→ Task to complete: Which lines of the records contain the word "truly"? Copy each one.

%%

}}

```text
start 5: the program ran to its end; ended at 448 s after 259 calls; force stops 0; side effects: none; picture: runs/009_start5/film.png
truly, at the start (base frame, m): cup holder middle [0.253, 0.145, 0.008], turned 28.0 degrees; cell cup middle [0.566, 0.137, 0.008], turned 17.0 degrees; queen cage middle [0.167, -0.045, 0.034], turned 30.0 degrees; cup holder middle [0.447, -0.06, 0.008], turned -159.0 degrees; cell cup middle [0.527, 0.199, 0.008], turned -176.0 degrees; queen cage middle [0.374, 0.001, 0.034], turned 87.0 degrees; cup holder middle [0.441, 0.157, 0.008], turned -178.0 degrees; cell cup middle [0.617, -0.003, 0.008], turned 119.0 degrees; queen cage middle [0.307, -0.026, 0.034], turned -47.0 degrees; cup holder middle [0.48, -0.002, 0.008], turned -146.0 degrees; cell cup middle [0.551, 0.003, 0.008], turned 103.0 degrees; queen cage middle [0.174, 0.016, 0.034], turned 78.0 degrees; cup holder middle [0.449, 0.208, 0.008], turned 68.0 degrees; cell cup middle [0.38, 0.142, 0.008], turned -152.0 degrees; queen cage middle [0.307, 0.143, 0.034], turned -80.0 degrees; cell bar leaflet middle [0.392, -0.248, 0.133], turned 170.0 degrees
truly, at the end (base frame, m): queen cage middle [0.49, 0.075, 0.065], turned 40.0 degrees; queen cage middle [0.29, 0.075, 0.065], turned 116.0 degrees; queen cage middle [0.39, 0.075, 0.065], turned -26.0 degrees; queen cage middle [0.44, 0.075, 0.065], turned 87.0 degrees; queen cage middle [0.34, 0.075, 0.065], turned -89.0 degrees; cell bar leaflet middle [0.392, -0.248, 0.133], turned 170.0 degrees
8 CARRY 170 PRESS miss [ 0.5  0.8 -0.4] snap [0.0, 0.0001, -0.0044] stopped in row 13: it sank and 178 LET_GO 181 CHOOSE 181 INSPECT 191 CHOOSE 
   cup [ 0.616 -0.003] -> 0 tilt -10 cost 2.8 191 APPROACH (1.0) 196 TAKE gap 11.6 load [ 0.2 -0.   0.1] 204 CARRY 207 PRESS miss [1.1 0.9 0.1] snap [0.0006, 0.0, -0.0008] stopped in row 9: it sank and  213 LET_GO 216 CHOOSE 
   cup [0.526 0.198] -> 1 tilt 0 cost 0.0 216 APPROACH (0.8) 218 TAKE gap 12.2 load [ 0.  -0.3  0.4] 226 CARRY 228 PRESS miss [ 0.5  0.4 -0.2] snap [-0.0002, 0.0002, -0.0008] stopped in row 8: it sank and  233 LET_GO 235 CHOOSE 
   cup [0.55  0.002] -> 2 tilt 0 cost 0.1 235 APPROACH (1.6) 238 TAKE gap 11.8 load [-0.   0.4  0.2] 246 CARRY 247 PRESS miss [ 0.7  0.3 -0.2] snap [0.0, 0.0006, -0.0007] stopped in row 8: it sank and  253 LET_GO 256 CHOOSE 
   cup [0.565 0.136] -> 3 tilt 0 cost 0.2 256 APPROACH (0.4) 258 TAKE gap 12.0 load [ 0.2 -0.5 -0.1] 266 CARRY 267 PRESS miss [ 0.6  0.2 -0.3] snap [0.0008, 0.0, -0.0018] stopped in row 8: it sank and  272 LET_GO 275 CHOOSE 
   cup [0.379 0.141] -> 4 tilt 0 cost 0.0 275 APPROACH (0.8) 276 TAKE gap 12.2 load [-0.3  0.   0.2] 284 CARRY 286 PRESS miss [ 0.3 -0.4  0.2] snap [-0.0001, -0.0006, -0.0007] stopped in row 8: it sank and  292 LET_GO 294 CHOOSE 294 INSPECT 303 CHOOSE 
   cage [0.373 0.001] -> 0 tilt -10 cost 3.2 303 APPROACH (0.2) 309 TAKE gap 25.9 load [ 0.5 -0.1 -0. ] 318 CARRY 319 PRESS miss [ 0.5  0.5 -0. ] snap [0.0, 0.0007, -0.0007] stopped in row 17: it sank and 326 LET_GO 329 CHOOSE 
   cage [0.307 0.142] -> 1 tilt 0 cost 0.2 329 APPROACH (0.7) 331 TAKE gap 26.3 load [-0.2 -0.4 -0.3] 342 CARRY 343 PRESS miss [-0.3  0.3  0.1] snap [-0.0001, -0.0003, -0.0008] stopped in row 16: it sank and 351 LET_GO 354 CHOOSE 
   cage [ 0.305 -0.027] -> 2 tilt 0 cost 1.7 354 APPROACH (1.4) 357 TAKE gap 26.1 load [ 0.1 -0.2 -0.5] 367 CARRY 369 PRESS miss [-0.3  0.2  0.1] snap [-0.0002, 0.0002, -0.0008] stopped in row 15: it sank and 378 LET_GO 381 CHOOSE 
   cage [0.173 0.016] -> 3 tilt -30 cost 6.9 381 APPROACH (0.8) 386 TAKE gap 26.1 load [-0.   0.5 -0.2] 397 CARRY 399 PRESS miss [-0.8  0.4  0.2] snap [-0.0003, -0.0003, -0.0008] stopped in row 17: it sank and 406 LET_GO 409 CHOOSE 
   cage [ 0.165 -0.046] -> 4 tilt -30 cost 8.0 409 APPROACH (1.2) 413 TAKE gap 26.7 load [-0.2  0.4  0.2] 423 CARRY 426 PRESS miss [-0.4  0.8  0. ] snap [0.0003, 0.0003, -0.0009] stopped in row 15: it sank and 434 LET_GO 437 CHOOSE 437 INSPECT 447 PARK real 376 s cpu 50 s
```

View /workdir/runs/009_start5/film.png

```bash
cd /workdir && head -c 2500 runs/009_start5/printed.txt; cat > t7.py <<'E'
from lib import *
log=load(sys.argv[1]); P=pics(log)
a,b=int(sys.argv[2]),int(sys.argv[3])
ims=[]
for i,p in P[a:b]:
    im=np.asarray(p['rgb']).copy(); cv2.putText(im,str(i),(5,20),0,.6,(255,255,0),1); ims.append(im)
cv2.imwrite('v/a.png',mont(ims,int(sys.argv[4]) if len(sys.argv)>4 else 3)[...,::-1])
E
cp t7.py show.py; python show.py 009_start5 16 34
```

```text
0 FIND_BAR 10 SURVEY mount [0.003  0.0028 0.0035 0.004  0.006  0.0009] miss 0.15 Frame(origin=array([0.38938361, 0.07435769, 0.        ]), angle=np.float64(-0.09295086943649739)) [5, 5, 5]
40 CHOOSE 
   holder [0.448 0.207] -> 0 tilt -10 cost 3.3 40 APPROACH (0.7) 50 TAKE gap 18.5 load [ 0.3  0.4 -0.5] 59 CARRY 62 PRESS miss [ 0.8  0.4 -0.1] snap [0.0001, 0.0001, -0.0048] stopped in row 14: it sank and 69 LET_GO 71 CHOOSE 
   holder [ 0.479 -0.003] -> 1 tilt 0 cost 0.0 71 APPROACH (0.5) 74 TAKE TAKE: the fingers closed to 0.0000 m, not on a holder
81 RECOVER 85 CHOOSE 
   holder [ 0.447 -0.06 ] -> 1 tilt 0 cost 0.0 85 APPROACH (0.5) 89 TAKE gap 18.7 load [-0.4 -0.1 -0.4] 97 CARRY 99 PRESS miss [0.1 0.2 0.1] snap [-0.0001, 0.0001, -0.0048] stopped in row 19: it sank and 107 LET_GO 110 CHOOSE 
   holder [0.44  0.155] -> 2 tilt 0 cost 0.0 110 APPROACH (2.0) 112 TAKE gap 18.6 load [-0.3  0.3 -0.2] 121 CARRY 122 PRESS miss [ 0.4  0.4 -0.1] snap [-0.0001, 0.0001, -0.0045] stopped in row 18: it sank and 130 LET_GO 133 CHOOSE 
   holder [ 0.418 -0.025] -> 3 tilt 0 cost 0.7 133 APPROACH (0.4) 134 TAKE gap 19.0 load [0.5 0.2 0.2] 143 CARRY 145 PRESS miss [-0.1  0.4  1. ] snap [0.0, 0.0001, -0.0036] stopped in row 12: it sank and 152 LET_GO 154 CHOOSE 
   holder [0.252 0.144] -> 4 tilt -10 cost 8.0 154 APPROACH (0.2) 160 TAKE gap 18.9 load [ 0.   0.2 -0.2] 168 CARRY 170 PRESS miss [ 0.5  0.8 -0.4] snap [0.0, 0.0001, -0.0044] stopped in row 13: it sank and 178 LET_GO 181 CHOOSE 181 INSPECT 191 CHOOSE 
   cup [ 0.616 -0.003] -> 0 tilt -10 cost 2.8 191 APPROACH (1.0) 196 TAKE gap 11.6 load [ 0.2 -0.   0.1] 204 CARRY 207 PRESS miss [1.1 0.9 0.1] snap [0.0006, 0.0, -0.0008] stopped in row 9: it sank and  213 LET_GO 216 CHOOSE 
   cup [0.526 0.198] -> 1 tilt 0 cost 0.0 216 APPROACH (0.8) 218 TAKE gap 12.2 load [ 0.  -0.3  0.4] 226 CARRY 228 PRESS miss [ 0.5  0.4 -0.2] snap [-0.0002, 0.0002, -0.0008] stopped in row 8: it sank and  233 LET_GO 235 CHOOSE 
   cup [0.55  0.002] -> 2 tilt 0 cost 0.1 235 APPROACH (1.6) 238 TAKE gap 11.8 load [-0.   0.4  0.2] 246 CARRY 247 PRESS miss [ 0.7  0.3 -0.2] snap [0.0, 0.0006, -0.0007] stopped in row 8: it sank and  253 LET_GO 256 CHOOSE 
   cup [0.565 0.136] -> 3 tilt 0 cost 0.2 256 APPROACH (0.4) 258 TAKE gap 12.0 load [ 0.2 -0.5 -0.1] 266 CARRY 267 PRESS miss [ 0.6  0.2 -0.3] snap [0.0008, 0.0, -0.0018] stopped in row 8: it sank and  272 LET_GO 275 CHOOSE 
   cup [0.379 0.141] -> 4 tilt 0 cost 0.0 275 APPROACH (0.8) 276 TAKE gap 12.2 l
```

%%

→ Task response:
truly, at the start (base frame, m): cup holder middle [0.253, 0.145, 0.008], turned 28.0 degrees; cell cup middle [0.566, 0.137, 0.008], turned 17.0 degrees; queen cage middle [0.167, -0.045, 0.034], turned 30.0 degrees; cup holder middle [0.447, -0.06, 0.008], turned -159.0 degrees; cell cup middle [0.527, 0.199, 0.008], turned -176.0 degrees; queen cage middle [0.374, 0.001, 0.034], turned 87.0 degrees; cup holder middle [0.441, 0.157, 0.008], turned -178.0 degrees; cell cup middle [0.617, -0.003, 0.008], turned 119.0 degrees; queen cage middle [0.307, -0.026, 0.034], turned -47.0 degrees; cup holder middle [0.48, -0.002, 0.008], turned -146.0 degrees; cell cup middle [0.551, 0.003, 0.008], turned 103.0 degrees; queen cage middle [0.174, 0.016, 0.034], turned 78.0 degrees; cup holder middle [0.449, 0.208, 0.008], turned 68.0 degrees; cell cup middle [0.38, 0.142, 0.008], turned -152.0 degrees; queen cage middle [0.307, 0.143, 0.034], turned -80.0 degrees; cell bar leaflet middle [0.392, -0.248, 0.133], turned 170.0 degrees
truly, at the end (base frame, m): queen cage middle [0.49, 0.075, 0.065], turned 40.0 degrees; queen cage middle [0.29, 0.075, 0.065], turned 116.0 degrees; queen cage middle [0.39, 0.075, 0.065], turned -26.0 degrees; queen cage middle [0.44, 0.075, 0.065], turned 87.0 degrees; queen cage middle [0.34, 0.075, 0.065], turned -89.0 degrees; cell bar leaflet middle [0.392, -0.248, 0.133], turned 170.0 degrees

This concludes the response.